Racism Around the World
It's interesting how we always seem to think that the issue of 'blackface' in films is purely a Western problem and, indeed, specifically one of English-speaking cinema. While watching King Kong vs Godzilla the other day, (not the recent CGI-fest, but the proper 1962 one where the man in the monkey suit squares off against the man in the lizard suit and wreck a series of meticulously constructed miniature landscapes), I was reminded that it is something that crosses cultural barriers. It was quite startling to see that, during the scenes on Kong's island, the 'natives' are actually blacked up Japanese actors. By 1962, of course, this sort of 'blacking up' to depict non-white characters had long been abandoned in Western cinema, (although it was still the norm to see white actors in 'Yellow Face' portraying Chinese or Japanese characters). Perhaps it was all a 'homage' on the part of the Japanese filmmakers to the era in which the original King Kong was made (although there, the 'natives' were played by black actors).

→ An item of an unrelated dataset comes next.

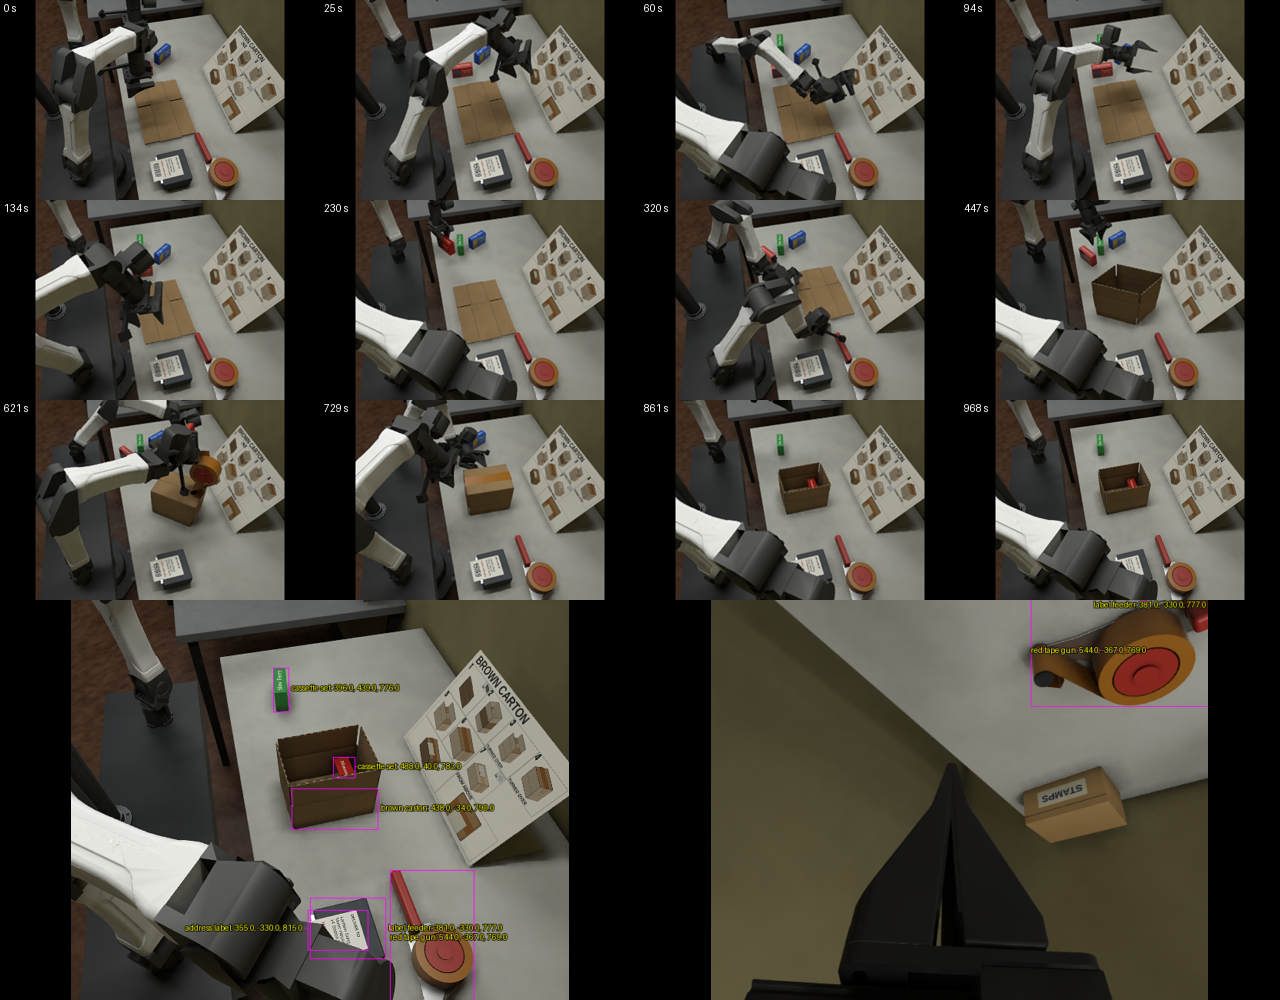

Then again, perhaps their excuse was that there simply weren't enough black actors available in Japan for these scenes. Whatever, it makes for a jarring moment. But, as I keep saying: the past plays to different rules and it is pointless getting too upset about this sort of thing - just take solace in the fact that it, hopefully, shows that we've progressed sufficiently that this sort of stuff clearly looks and feels wrong.
But simply because something was a convention 'back then', doesn't mean that we can, or should, accept it unquestioningly. The use of 'blackface' historically is deeply rooted in racism - on the one hand it reflected the attitude that non-white people were simply incapable of doing anything as 'sophisticated' as acting, on the other it was designed to reinforce the idea that they were simpletons by presenting them as idiotic caricatures. Not that it got much better when Hollywood started using real black actors for these roles - just look at the way they are usually cast as a bumbling simplistic comic relief, always acting as a subordinate to the main white leads, (it was as if slavery had never ended). Black leading actors like Paul Robeson were very much the exception. Not that the use of 'blackface' confined to Hollywood - you can find examples of it in British films well into the seventies, with white actors regularly playing Indians and Pakistanis. I've also seen French films with blacked up white actors from this era, not to mention Paul Naschy blacking up as an Indian in Vengeance of the Zombies, or Bud Spencer donning turban and boot polish to disguise himself as an Indian in Charleston. Italian cinema actually has quite a history of blackface - as late as the early eighties there was at least one Bud Spencer/Terence Hill comedy that featured Sal Borghese in black face as a comedic 'native'. Even when they weren't using black face, many Italian exploitation films included highly racist portrayals of non-white and non-European peoples. In particular the cannibal movies, which, despite employing indigenous peoples to portray their 'savage' tribes, like to give the impression that such peoples are exclusively flesh-hungry, head hunting barbarians hell-bent on raping, dismembering and eating every white woman they encounter. It really is quite depressing how universal racist stereotypes seem to be in the supposedly developed world.